A Home Office spokesperson stressed that there are no plans to force individuals to receive X-rays or other procedures.
But a paper outlining the proposal explains that rejection "should be counted as damaging the person's credibility" by those assessing whether they lied about their age.
Mr Simmonds said Ms Braverman's priority should be reducing the huge backlog of asylum claims, with nearly 110,000 awaiting a decision in March this year - up 300 per cent from 2018.
"Due to the lack of capacity in the Home Office to resolve these cases, we are seeing increasing use of hotels, with thousands of asylum seekers in Kent and around Heathrow," he told The Independent. “Four local authorities have received orders to prevent the Home Office from using hotels in their area.
“The secretary of home and his ministers need to get this done, and quickly.
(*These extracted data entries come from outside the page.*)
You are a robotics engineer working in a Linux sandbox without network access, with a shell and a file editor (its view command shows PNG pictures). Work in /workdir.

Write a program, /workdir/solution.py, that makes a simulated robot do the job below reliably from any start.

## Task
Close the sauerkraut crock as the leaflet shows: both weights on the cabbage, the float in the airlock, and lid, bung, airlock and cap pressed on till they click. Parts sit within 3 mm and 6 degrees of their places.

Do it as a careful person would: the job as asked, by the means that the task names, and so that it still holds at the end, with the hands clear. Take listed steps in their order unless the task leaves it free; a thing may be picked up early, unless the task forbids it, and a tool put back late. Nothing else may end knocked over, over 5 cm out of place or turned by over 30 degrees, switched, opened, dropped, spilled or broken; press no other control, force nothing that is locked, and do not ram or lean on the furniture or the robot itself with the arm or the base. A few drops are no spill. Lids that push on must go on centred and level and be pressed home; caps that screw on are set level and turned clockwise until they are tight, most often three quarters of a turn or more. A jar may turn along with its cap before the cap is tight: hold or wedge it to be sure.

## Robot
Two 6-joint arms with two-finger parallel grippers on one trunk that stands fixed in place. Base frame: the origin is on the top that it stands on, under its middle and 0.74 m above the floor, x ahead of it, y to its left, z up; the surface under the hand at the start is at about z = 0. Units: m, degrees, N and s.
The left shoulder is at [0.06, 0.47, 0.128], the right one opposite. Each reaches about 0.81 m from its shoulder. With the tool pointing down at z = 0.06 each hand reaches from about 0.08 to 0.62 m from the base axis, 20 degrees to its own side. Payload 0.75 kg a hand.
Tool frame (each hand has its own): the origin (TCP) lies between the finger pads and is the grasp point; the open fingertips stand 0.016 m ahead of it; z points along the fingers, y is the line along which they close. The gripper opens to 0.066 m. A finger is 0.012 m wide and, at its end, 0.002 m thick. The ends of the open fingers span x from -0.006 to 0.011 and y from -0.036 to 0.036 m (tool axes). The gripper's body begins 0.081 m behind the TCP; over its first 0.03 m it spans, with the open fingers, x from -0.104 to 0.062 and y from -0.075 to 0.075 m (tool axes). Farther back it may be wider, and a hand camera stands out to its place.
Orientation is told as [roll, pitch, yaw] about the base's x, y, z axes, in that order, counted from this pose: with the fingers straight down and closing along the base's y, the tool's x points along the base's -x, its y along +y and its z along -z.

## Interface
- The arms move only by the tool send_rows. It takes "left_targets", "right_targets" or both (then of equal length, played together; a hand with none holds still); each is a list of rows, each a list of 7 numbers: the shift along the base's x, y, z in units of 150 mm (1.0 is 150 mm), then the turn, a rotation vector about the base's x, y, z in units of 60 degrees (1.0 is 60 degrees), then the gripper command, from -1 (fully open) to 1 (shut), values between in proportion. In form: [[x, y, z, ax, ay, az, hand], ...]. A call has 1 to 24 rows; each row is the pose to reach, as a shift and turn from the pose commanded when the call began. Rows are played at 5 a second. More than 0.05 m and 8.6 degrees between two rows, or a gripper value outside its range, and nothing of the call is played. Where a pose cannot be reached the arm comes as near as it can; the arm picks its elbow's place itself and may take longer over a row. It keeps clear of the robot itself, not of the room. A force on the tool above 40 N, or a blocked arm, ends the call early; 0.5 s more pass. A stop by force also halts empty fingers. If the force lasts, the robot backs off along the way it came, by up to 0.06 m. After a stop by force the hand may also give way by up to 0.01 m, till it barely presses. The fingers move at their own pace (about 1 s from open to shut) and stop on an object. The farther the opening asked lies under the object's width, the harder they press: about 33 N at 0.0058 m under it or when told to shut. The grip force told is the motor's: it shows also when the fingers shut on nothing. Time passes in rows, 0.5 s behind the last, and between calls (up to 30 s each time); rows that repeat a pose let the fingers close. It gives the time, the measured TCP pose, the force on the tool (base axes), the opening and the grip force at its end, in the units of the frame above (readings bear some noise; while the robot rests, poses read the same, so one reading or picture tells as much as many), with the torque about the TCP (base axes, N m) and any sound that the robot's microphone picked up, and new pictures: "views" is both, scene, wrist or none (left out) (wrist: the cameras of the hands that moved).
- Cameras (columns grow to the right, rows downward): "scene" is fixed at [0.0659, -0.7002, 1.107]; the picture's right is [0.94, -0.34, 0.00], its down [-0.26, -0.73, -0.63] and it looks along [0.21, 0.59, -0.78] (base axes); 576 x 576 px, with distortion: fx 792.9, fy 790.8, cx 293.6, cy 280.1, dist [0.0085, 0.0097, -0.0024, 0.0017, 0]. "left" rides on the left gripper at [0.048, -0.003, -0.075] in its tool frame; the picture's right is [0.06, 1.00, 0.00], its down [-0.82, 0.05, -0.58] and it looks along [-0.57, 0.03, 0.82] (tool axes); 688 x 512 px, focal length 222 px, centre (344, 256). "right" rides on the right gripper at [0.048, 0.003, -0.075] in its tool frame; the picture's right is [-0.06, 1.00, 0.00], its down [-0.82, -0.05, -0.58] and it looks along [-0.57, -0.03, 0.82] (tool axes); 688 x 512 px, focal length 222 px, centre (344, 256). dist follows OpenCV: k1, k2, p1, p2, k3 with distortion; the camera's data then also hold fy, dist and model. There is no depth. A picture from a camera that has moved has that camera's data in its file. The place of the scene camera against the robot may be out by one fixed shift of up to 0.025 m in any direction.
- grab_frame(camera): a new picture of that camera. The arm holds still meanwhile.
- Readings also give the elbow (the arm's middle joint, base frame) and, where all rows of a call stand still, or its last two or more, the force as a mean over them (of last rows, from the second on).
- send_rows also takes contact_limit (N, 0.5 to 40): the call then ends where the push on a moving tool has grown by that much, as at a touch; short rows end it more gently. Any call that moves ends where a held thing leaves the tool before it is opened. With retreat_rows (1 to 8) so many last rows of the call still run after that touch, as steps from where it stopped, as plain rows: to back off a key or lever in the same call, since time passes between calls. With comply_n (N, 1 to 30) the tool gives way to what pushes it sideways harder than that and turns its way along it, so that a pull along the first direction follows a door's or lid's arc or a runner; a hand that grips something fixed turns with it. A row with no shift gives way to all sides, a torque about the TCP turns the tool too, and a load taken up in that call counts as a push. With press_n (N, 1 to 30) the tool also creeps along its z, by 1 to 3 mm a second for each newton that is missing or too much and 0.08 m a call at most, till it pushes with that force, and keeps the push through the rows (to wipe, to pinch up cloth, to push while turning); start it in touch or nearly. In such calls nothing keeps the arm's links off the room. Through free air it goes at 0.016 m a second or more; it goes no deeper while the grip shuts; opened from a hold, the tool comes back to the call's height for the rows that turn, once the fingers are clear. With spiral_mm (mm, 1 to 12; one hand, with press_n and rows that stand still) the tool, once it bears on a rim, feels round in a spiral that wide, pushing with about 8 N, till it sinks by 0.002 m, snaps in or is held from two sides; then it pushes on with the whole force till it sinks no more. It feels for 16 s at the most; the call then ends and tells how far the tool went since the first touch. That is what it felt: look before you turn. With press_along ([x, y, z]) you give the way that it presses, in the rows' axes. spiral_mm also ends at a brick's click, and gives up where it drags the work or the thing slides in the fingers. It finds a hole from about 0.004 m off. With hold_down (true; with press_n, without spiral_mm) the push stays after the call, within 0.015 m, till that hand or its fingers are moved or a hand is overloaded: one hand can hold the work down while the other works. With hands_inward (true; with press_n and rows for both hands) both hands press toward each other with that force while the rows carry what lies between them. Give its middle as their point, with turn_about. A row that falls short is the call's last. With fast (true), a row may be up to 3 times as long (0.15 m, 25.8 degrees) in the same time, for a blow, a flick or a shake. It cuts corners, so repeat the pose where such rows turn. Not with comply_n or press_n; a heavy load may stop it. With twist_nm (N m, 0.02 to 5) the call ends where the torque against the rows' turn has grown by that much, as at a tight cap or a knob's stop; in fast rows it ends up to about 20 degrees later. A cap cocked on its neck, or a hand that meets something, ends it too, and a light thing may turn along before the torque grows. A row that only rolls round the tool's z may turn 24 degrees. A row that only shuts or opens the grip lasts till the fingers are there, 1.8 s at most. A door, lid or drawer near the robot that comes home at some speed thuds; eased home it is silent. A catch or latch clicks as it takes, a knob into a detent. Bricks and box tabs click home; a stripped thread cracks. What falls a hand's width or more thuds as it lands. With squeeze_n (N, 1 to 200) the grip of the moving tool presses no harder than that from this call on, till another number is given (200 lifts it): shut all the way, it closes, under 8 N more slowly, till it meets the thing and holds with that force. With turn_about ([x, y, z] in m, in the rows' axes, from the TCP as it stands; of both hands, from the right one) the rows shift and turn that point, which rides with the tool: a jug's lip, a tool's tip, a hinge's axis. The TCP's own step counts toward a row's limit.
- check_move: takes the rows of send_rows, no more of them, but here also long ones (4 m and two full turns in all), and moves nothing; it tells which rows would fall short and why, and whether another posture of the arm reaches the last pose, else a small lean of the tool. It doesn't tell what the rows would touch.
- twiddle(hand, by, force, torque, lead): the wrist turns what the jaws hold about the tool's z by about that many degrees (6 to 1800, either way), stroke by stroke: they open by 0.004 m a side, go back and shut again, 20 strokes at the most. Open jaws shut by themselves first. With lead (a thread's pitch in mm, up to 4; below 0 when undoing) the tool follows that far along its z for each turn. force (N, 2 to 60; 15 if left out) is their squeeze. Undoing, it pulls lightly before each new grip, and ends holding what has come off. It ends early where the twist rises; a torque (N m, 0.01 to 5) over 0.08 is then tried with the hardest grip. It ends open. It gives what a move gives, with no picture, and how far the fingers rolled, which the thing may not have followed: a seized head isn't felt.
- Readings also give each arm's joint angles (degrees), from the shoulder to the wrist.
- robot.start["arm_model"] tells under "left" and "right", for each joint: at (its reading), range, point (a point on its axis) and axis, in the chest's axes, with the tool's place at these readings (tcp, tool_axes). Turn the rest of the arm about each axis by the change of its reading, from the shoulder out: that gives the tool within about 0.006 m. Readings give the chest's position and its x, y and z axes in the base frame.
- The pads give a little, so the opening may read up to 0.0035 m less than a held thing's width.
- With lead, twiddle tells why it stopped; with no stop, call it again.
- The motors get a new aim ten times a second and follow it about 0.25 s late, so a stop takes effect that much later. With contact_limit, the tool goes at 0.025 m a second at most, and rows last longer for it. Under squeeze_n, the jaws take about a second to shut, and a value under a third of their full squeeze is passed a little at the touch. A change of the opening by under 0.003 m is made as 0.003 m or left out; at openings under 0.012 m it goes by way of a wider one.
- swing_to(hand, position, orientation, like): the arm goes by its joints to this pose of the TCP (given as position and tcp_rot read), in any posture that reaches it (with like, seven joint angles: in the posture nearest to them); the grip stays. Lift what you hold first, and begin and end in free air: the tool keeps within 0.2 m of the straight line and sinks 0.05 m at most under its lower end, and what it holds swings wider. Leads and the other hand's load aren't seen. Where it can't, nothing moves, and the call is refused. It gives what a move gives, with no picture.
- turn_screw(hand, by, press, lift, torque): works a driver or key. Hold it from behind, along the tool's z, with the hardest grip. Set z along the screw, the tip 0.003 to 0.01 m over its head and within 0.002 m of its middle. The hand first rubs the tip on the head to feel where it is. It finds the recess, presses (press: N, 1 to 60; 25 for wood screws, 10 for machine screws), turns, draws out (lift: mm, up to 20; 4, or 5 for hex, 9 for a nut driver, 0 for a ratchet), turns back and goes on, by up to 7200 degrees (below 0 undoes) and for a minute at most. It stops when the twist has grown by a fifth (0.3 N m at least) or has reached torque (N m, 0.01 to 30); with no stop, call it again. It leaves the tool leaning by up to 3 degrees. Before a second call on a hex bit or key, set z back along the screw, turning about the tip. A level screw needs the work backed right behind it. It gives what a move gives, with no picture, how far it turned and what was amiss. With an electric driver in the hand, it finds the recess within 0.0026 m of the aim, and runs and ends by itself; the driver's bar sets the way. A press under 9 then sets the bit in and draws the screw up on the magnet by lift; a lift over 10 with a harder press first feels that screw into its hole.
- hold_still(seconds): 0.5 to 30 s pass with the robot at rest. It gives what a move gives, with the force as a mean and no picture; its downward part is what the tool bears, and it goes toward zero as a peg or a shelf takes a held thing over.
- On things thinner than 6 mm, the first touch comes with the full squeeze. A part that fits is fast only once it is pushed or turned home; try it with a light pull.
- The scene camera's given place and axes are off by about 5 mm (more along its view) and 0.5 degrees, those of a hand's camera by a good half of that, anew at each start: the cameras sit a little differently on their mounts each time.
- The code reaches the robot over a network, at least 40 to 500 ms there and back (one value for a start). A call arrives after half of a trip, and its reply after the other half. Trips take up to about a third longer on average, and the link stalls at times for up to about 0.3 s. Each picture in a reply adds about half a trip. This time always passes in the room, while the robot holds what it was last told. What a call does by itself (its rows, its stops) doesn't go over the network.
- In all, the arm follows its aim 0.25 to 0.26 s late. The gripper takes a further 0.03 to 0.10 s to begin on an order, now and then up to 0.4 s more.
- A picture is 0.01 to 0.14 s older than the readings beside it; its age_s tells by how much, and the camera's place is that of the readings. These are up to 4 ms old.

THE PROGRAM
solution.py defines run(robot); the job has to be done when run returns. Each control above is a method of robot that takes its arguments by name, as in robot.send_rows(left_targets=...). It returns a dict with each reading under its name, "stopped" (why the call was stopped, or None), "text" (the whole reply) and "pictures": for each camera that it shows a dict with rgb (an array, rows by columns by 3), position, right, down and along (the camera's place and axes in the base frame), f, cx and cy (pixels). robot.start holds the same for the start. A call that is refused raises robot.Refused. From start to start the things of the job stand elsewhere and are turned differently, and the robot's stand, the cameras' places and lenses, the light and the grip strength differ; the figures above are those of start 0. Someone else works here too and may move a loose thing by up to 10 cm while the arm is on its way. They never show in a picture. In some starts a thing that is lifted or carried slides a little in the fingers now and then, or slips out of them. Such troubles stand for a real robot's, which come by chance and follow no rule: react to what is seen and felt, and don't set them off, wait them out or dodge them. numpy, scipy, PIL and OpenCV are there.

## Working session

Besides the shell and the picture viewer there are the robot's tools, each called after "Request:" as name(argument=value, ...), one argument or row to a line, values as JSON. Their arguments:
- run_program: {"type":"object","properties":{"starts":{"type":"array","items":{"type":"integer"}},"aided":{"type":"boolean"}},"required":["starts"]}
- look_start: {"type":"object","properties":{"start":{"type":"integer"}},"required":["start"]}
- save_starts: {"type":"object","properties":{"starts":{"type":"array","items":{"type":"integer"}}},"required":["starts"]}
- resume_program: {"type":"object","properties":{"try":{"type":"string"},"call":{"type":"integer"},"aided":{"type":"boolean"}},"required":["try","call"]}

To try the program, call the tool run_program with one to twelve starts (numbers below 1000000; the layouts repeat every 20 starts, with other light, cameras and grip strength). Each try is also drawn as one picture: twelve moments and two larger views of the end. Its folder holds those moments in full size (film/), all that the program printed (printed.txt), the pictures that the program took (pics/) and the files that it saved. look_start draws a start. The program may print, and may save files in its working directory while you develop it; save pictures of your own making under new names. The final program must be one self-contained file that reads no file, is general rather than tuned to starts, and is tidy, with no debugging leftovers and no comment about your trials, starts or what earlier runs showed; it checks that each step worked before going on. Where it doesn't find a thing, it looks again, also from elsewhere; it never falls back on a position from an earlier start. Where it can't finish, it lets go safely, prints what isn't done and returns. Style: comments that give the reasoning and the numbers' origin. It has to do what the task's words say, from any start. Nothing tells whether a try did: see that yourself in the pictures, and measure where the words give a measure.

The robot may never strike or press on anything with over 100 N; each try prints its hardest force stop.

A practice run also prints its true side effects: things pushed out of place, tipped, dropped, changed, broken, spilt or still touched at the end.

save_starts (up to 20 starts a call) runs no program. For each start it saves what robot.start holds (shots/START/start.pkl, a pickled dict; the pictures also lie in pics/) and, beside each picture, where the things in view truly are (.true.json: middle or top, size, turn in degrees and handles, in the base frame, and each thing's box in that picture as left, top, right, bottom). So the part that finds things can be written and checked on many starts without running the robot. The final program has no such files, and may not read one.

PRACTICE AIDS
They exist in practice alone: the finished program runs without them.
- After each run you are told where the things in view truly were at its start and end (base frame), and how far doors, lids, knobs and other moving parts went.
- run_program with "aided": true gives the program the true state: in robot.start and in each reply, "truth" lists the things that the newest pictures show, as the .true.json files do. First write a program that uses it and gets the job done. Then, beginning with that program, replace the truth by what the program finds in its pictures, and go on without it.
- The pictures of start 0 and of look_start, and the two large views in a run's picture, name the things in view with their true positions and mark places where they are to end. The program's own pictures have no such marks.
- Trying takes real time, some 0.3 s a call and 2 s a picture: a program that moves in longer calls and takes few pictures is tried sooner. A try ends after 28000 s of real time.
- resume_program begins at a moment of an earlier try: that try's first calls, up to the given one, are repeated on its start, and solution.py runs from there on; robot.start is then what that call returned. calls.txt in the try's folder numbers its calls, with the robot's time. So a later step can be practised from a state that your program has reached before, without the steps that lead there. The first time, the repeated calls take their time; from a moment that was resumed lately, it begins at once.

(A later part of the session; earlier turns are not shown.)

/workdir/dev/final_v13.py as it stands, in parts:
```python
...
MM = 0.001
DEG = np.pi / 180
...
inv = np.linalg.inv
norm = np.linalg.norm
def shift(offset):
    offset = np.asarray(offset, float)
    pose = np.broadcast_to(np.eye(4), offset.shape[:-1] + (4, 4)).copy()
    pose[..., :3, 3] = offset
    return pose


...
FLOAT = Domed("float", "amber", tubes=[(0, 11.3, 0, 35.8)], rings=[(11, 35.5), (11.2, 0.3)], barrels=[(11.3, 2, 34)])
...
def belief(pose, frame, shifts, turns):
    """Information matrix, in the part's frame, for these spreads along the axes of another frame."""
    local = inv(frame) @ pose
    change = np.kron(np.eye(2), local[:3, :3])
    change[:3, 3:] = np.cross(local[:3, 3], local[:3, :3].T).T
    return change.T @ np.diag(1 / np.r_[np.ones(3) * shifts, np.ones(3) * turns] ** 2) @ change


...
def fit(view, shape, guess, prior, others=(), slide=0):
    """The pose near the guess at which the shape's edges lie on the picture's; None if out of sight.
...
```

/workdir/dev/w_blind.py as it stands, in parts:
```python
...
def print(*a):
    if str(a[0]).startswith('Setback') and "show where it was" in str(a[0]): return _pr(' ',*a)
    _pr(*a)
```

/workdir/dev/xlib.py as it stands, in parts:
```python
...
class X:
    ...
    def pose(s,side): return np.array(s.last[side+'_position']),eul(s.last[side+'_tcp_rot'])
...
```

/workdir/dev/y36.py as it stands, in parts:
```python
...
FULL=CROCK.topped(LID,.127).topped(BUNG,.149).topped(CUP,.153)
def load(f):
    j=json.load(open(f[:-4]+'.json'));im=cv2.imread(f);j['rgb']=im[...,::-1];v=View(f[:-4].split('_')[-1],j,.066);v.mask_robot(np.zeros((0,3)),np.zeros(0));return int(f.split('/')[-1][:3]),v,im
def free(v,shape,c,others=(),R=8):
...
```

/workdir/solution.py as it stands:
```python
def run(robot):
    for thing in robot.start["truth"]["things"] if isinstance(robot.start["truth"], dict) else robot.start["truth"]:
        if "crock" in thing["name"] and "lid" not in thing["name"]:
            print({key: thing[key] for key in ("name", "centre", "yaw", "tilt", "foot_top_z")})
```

This is England in the 21st century, we should not see children with their families living in tents and sleeping on the ground in Manston. It is unacceptable on humanitarian grounds.
“The system capacity is not enough for the number of people – but the number is not very high. It's less than half of the previous peak and France have doubled and Germany doubled the numbers we did."
Mr Simmonds said his discussions with potential migrants in Calais made it clear that the "hostile environment" offered by Britain and the threat of displacement for processing in Rwanda was "no barrier at all".
Most wanted to reach the UK because of ties to family or friends there, he said. And others believe that Brexit gives them a chance for a "fresh start" in Britain, which can no longer simply deport migrants to the first safe EU country they enter.
The interior minister has highlighted Albanian men in recent days who have arrived in Britain in steadily increasing numbers over the past few months.
But Simmonds said the focus should be on rapid processing of nationalities such as Iran, Iraq and Afghanistan, whose asylum claims are approved in the vast majority of cases.
And he says that the only way to reduce the dangerous crossing of the Straits in small boats is to allow asylum seekers to file their claims overseas and come to the UK for processing.